A la encuesta de Proyección hay que mirarla como se mira una mesa de rosca: no por lo que dice, sino por lo que habilita.
Porque sí: en la tabla, el PRO aparece tercero con 3,8%.
Pero ese “tercero” es una etiqueta. No un poder.
A la encuesta de Proyección hay que mirarla como se mira una mesa de rosca: no por lo que dice, sino por lo que habilita.
Porque sí: en la tabla, el PRO aparece tercero con 3,8%.
Pero ese “tercero” es una etiqueta. No un poder.
La foto (para el que colecciona porcentajes)
- LLA: 43,6%
- Fuerza Patria: 35,9%
- PRO: 3,8%
- Provincias Unidas: 3%
- Izquierda: 2,7%
- Blanco/Impugnado: 11,1%
Muestra: 1.464 casos | Error: ±2,56%
LLA le saca 7,7 puntos a su principal rival. Bien.
Ahora, lo interesante está abajo: PRO 3,8 y Provincias Unidas 3. Un pestañeo.
La rosca real: el PRO no está tercero, está “en oferta”
Con 3,8 no se arma un frente: se negocia una supervivencia.
No es “tercera fuerza”. Es tercer objeto arriba de la mesa.
Y ahí se abre el verdadero juego: la bisagra.
El dato escondido que vale oro
Posición ideológica:
- Derecha: 18%
- Centro derecha: 9,5%
- Centro: 12,3%
- Centro izquierda: 11,1%
- Izquierda: 6,3%
- Ninguna: 42,7%
Ese 42,7 es el mercado negro del voto: gente sin etiqueta, sin camiseta, que cambia de ventanilla según inflación, bronca y expectativas.
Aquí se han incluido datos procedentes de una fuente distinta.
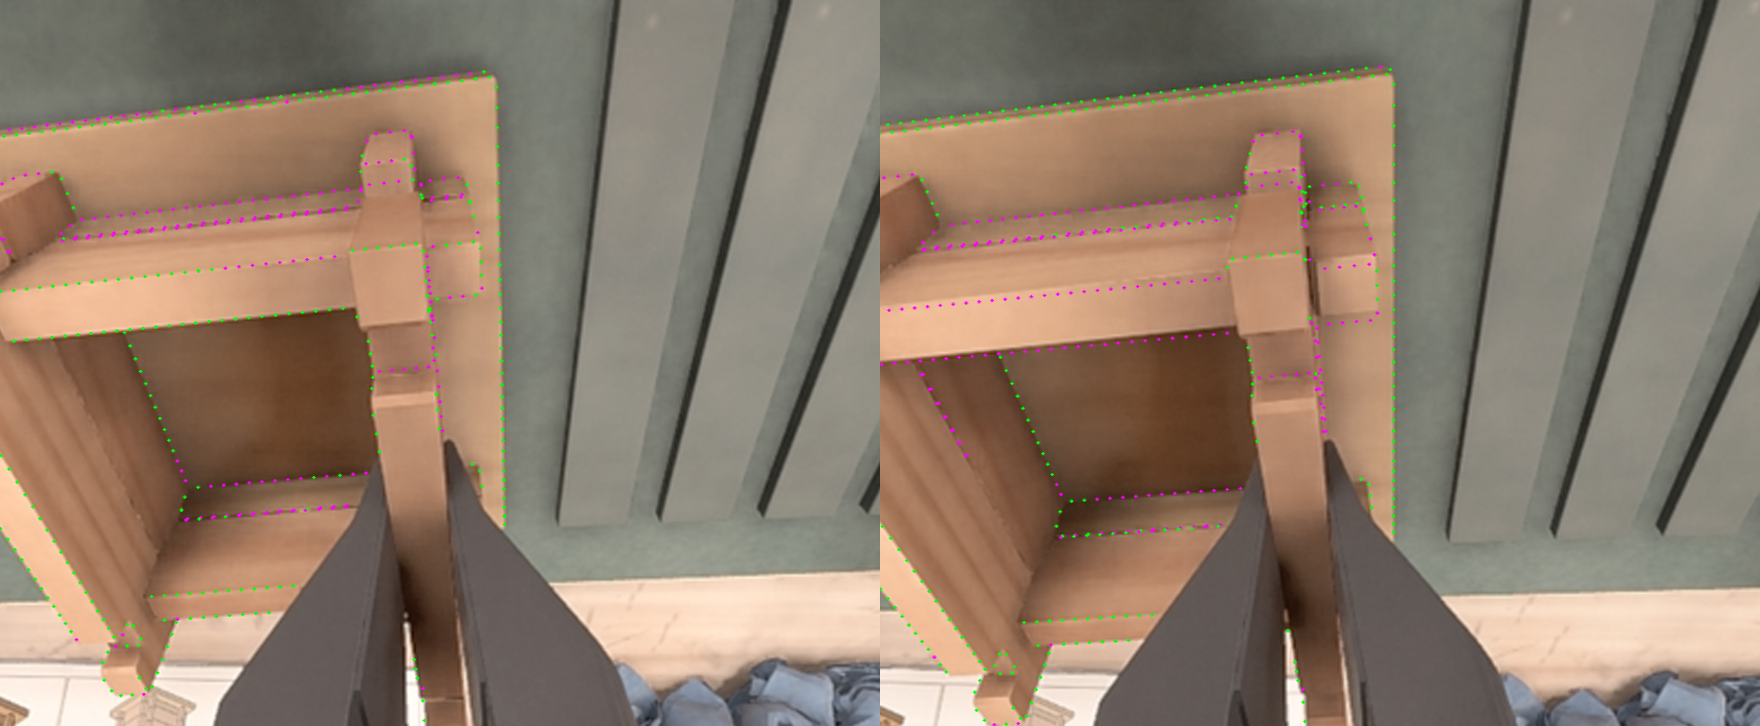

Ahí no ganás con épica: ganás con orden.
La hipótesis amarilla (la que nadie dice en voz alta)
Si el PRO hace lo que sabe hacer cuando está acorralado —juntar retazos y vender gobernabilidad—, tiene un camino:
- Sumar Provincias Unidas (3%) como satélite federal: gobernadores, intendentes, “no me pongan en esa interna”.
- Robarle al centro que hoy vota LLA “por enojo”, pero que no vive cómodo en la radicalidad.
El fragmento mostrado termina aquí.